Moving up length and time scales, cells in multicellular tissues are subject to a myriad of forces, including compressive, tensile, fluid shear stress, and hydrostatic pressure, each of which plays an intricate part in the shaping, development, and maintenance of the tissue. The importance of tissue mechanics in development is illustrated by the elegant studies reported in the article by Wirshing, which highlights the role of myosin actomyosin bundle formation and organization in spermathecal cells during ovulation (Wirshing and Cram, 2017). Wirshing and colleagues used four-dimensional confocal microscopy of live animals to observe changes to spermathecal actomyosin network organization during cell stretch and contraction. They concluded that myosin drives actomyosin bundle production and that myosin activity is tightly regulated during ovulation to produce an optimally organized actomyosin network in Caenorhabditis elegans spermathecae. Moving up the phyla, the article by Killion and colleagues summarizes work addressing the impact of mechanical loading on actin cytoskeletal organization and column formation in the postnatal growth plate (Killion et al., 2017). They created a mouse model in which a portion of the sciatic nerve from one hind limb was transected at postnatal day 8 to paralyze the limb, thereby preventing mechanical load through ambulation. Not only did loss of mechanical load reduce bone mineral density and growth but, in the absence of force, they observed significant alterations in collagen fiber architecture in the growth plate and perturbed organization of the actin cytoskeleton in the growth plate chondrocytes. Their studies underscored the importance of mechanical load and force on chondrocyte structure function in postnatal development.

Consistent with a critical role for mechanics in tissue development and homeostasis, diseases such as atherosclerosis, arthritis, deafness, osteoporosis, and cancer, and a number of developmental disorders, including Kartagener’s syndrome and Hutchinson–Gilford progeria syndrome, commonly result from an abnormal physiological response to extrinsic (applied) or intrinsic (cell-generated) cues. Thus the physical basis for disease can be a product of either altered tensional homeostasis owing to, for example, altered cellular level or tissue-level forces and material properties, or the perturbed cellular response to mechanical stimuli. This concept formed the basis of the work described in the article by Happe and colleagues, who developed mechanically patterned neuromuscular junctions-in-a-dish to enable studies addressing the role of neuromuscular degeneration that leads to progressive motor neuron disease due to the intimate connection between motor neurons and muscle fibers (Happe et al., 2017). A major caveat of current in vitro approaches is the inability to sustain differentiated function of neuromuscular junction in culture. Happe and colleagues developed mechanically patterned extracellular matrices with alternating soft and stiff stripes that enhanced the differentiation, fusion and myotube formation required to support acetylcholine stimulation by cocultured motor neurons with a twitch duration and frequency that recapitulated mature muscle. This system will enable future studies aimed at elucidating disease pathology and identifying drug treatments.

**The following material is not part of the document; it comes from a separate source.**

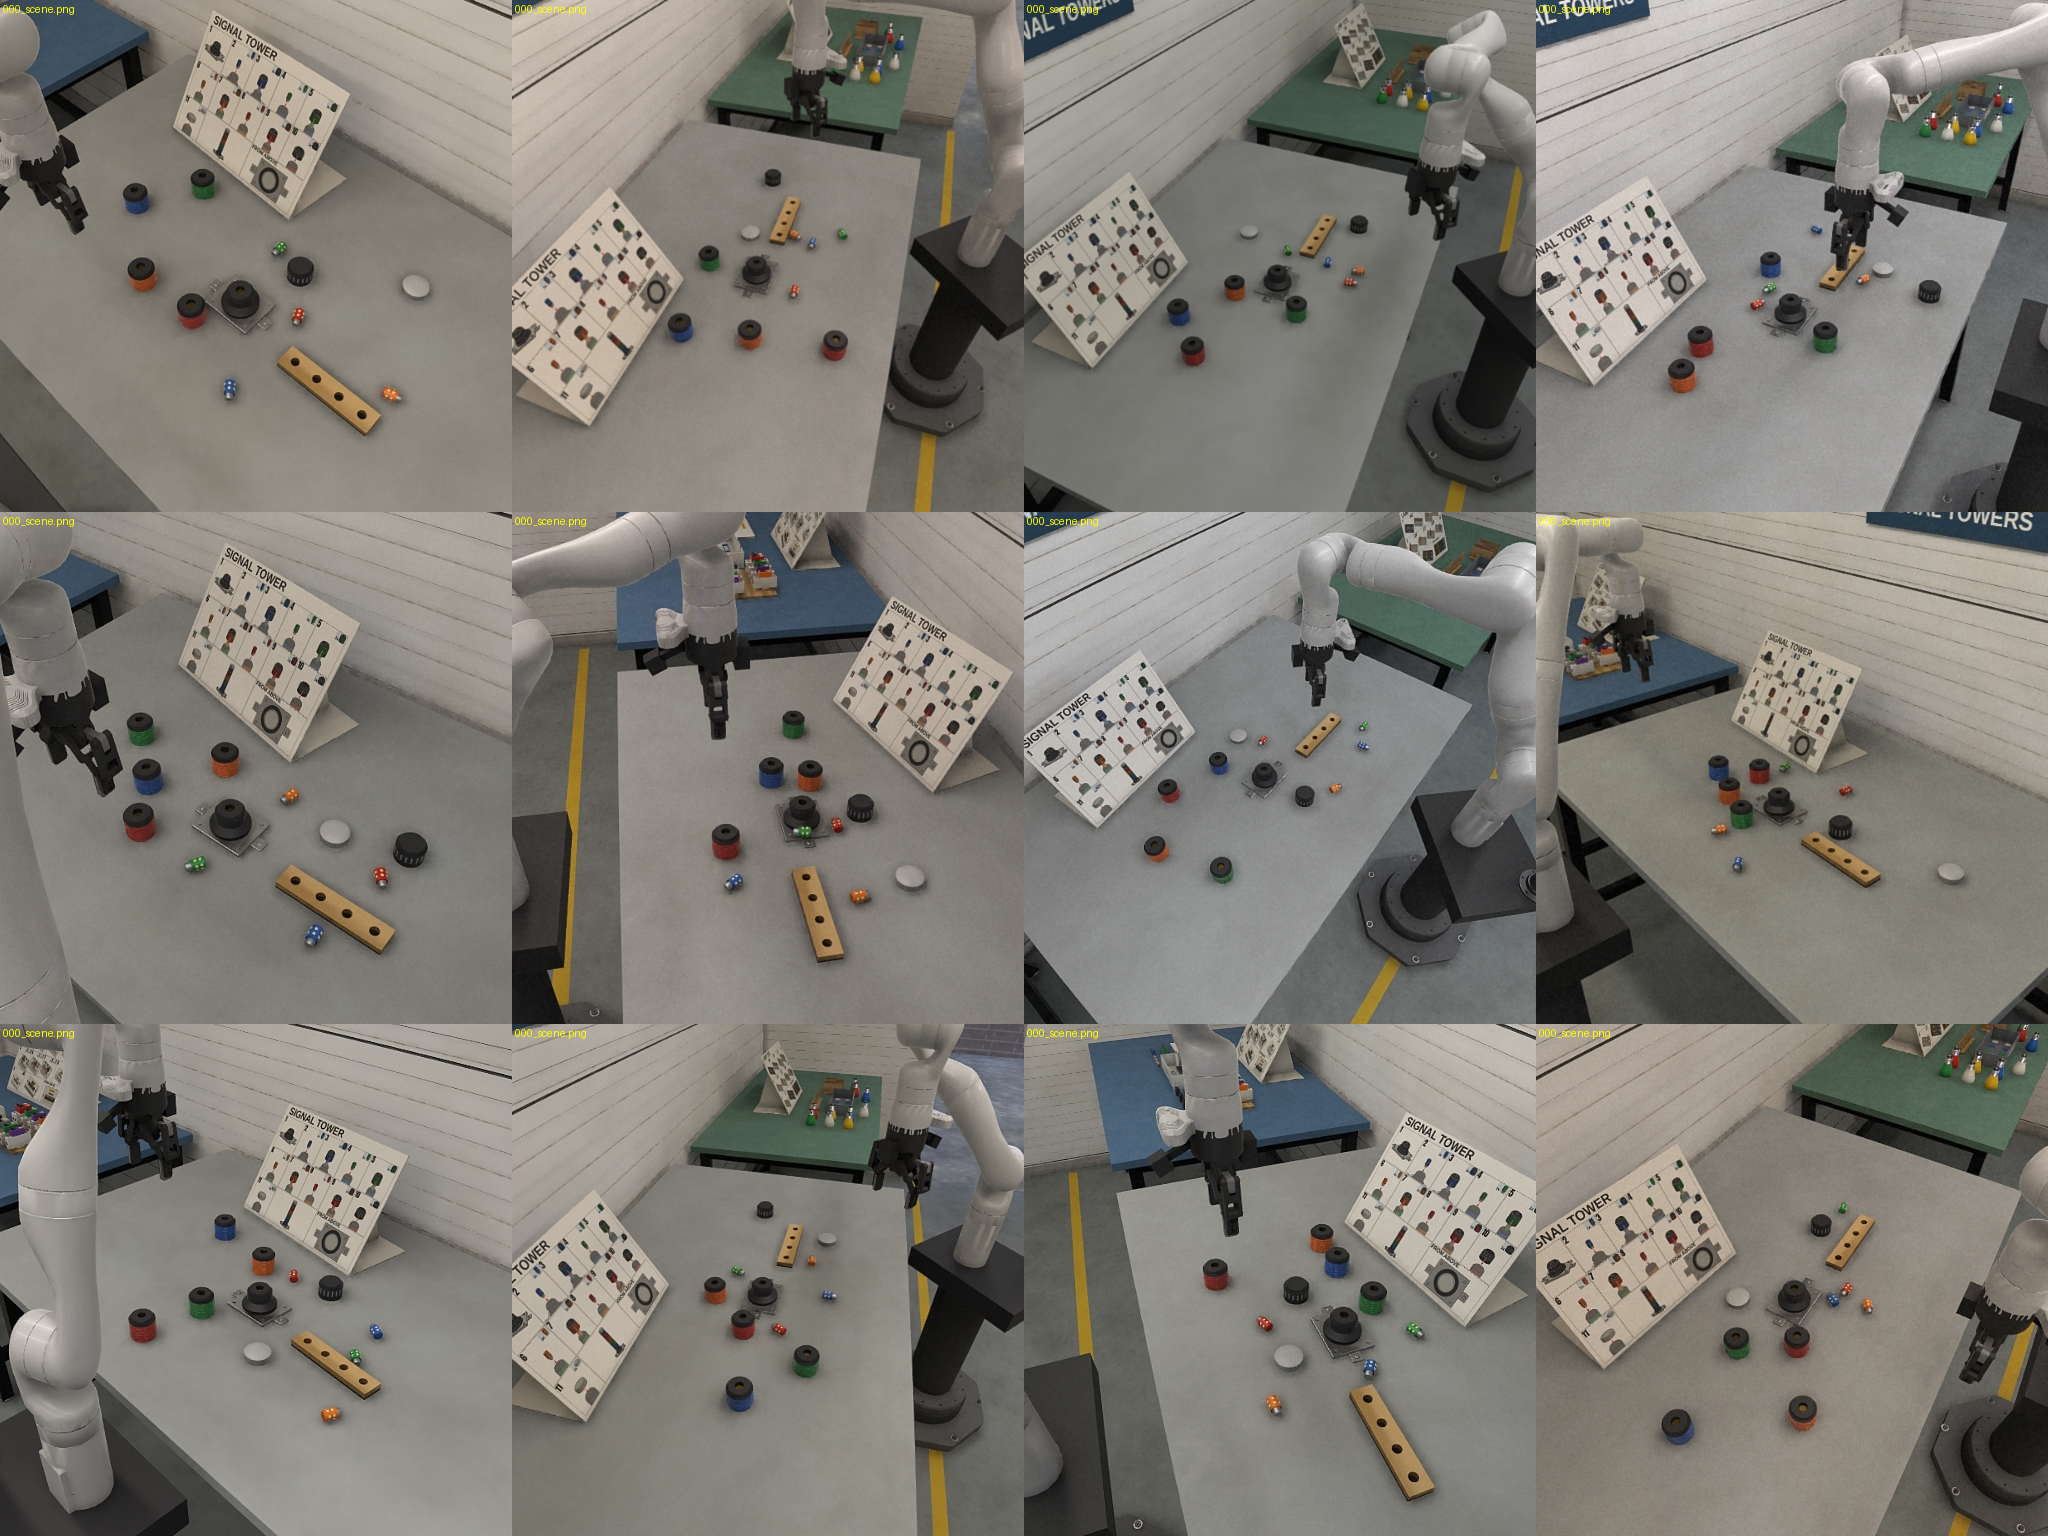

In summary, this current special issue on mechanobiology highlights the breadth and scope of the studies being conducted in this area by members of the cell biology community. The work crosses length scales and encompasses single-cell and multicellular organisms with data underscoring how the basic molecular mechanisms are evolutionarily conserved. Clearly, there is much to be discovered in this exciting interface between the physical sciences and cell biology.